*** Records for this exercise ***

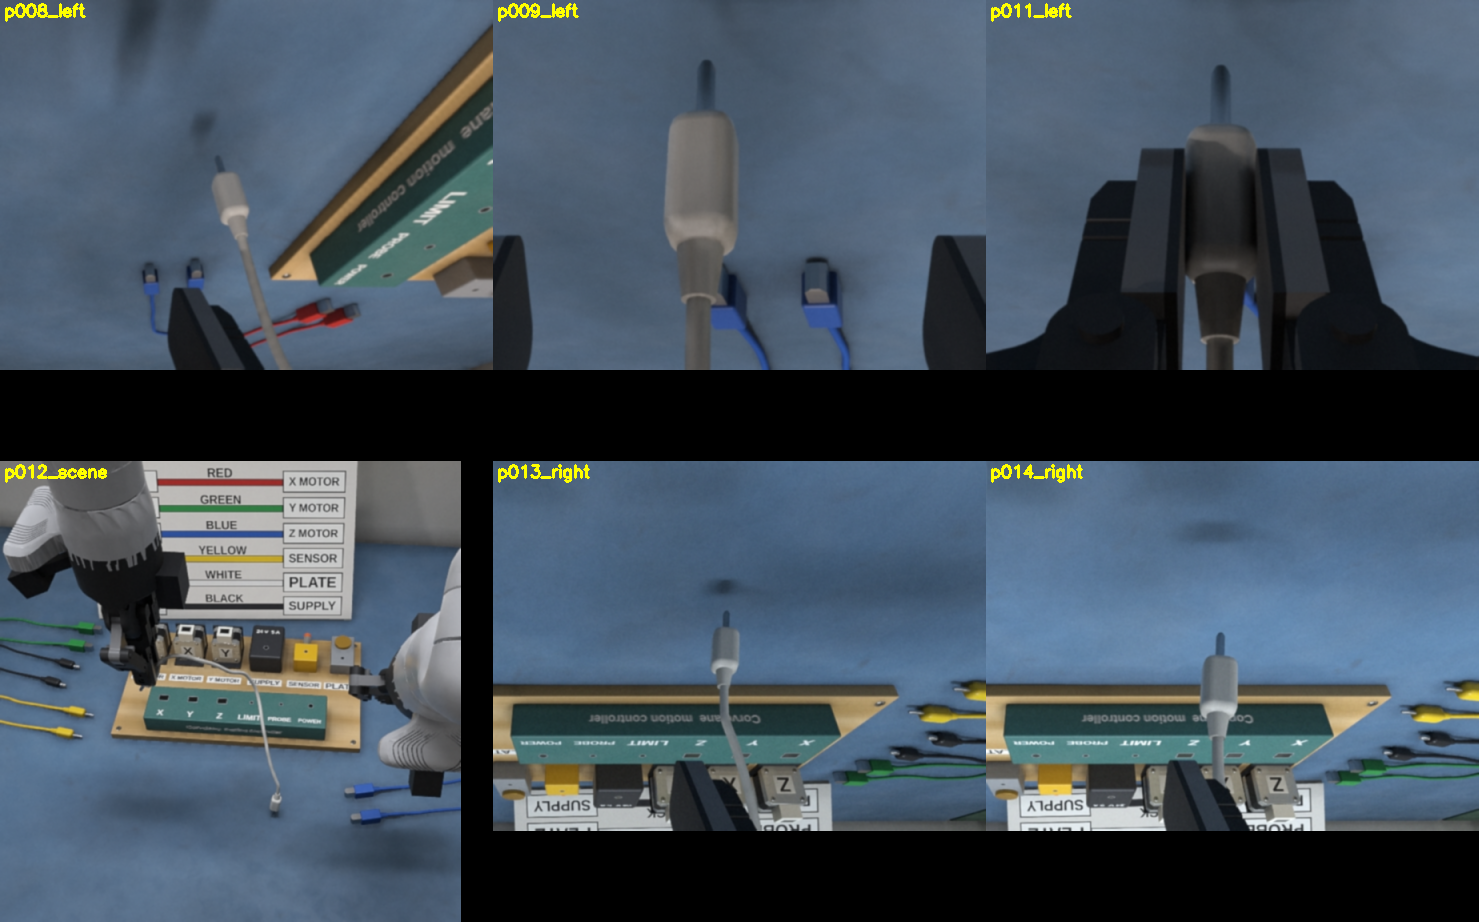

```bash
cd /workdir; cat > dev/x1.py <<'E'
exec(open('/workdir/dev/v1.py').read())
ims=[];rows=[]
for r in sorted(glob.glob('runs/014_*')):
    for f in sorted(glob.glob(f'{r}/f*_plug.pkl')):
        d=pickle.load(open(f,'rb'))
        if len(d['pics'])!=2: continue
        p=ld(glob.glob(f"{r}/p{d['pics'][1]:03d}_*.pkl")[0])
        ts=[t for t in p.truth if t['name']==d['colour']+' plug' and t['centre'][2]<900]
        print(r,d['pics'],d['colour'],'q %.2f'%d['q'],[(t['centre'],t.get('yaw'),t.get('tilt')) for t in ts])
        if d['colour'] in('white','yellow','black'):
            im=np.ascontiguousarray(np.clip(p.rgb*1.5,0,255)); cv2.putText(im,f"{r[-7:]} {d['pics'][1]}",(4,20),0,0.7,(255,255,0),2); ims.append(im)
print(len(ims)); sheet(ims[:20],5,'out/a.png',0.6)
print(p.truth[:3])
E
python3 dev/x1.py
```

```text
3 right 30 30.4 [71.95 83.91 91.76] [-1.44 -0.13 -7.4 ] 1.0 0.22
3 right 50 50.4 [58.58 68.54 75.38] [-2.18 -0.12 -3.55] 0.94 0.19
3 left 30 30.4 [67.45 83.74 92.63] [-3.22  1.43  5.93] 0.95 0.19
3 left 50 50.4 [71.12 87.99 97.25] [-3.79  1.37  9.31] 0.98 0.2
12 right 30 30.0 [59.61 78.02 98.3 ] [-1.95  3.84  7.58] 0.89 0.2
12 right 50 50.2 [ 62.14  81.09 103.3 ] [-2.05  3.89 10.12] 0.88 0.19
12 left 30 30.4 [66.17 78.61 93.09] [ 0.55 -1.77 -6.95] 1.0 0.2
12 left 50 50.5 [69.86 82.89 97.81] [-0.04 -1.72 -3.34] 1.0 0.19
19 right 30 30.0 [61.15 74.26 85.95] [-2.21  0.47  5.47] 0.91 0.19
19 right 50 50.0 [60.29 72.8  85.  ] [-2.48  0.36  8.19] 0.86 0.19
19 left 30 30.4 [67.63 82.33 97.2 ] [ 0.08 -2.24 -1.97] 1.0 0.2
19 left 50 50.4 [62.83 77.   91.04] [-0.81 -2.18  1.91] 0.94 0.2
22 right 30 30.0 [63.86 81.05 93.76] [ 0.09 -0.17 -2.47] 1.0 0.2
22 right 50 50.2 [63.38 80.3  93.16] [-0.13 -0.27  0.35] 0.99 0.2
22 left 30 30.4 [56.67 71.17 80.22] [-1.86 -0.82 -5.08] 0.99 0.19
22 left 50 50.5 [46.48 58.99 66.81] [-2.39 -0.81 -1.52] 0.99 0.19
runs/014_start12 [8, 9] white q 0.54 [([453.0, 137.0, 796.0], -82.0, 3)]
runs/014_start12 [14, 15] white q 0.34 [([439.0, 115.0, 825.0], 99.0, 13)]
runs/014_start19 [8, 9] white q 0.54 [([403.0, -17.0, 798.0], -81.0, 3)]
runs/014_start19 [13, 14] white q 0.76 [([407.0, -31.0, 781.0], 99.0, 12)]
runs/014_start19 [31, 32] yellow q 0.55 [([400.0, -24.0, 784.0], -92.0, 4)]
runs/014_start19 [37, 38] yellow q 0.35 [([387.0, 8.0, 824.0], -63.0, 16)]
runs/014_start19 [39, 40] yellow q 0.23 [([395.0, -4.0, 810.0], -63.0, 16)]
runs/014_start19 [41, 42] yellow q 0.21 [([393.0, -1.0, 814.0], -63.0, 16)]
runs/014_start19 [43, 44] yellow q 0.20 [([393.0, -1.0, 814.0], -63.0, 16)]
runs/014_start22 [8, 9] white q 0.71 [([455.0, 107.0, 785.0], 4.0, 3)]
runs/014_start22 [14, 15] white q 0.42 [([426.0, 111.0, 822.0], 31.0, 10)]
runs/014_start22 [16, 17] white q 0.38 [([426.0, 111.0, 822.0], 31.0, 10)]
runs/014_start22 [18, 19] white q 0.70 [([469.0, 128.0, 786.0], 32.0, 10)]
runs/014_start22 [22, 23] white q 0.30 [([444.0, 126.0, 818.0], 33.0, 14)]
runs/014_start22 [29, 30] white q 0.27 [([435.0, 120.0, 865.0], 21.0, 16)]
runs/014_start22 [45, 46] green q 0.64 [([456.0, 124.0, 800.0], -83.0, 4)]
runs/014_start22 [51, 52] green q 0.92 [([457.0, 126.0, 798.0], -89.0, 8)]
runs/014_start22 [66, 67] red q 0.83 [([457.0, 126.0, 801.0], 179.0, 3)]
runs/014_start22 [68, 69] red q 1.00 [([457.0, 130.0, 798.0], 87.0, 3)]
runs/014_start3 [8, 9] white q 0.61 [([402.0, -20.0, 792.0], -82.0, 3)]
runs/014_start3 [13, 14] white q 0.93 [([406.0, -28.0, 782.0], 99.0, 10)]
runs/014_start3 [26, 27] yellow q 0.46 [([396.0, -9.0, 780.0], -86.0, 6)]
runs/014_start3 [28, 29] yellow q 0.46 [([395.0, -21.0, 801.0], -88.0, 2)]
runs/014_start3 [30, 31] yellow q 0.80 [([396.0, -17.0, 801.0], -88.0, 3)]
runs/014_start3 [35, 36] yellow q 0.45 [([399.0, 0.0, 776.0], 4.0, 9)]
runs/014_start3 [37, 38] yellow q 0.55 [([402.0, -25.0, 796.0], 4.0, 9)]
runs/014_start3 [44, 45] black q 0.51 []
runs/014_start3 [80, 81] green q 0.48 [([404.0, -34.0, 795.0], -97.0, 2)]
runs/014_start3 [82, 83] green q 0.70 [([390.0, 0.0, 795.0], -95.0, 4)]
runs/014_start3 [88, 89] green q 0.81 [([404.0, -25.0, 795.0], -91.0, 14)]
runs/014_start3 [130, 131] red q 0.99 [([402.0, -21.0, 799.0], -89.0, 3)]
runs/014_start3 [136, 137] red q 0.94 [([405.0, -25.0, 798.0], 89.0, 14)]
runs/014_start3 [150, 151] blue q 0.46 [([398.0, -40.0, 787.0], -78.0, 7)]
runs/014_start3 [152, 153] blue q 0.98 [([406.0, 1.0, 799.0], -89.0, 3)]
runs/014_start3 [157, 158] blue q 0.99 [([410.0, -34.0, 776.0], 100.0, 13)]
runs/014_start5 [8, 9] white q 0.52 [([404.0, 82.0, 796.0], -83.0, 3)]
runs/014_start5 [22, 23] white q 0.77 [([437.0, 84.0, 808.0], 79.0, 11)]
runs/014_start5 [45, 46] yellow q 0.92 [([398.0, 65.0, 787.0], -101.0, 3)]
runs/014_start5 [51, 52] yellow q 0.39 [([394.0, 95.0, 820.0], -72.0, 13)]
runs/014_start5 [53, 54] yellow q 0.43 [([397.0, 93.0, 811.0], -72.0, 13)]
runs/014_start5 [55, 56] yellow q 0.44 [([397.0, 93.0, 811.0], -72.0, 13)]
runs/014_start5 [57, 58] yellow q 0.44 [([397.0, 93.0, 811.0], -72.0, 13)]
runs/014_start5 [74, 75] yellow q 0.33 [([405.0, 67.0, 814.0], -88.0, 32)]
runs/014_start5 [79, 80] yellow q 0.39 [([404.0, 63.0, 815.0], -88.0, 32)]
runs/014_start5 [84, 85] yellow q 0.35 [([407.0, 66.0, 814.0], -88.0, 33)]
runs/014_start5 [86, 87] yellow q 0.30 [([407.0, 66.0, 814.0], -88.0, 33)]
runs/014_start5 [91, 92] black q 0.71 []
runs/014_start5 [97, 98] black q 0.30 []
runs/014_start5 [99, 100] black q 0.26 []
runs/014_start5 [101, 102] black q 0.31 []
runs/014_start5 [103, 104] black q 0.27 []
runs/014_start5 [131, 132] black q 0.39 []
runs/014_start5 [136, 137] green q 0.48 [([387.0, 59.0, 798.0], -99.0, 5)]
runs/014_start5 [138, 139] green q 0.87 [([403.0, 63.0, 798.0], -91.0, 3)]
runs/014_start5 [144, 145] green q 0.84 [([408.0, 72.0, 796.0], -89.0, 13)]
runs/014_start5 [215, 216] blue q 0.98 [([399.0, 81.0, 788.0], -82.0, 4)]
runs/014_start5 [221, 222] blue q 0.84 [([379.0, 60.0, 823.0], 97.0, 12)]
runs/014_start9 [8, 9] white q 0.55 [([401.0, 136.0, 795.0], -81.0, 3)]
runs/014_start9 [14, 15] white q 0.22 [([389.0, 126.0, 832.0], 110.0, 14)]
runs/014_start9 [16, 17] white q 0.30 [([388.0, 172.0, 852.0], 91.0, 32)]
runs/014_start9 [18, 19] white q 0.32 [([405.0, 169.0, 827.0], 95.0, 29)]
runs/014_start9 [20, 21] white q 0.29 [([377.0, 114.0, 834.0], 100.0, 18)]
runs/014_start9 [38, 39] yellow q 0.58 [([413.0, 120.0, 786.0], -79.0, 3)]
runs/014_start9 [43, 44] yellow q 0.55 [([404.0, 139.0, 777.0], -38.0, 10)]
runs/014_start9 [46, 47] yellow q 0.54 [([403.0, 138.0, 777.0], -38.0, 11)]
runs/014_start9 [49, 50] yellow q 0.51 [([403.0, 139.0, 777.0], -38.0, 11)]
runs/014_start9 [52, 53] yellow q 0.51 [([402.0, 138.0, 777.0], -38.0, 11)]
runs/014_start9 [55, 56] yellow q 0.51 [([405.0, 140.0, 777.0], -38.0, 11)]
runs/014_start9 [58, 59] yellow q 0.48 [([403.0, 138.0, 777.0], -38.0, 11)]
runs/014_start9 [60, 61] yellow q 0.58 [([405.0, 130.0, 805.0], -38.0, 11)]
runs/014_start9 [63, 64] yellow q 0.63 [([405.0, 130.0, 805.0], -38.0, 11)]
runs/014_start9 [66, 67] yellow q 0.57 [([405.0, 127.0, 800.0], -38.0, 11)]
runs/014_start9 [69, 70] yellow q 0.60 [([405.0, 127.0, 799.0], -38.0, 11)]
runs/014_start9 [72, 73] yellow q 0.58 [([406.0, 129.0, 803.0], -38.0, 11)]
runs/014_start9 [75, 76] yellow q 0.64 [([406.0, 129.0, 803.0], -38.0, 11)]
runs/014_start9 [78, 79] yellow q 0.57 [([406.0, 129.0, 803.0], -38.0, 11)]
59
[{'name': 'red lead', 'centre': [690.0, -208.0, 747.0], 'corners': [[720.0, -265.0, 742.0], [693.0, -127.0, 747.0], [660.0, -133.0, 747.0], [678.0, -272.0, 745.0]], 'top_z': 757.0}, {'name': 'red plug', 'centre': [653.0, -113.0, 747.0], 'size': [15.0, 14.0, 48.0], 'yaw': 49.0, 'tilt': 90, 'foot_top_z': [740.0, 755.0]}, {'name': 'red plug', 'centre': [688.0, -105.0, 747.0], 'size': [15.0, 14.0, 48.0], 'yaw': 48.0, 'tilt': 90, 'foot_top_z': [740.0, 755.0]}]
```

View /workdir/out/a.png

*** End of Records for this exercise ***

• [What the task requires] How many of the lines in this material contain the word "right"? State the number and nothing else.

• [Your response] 8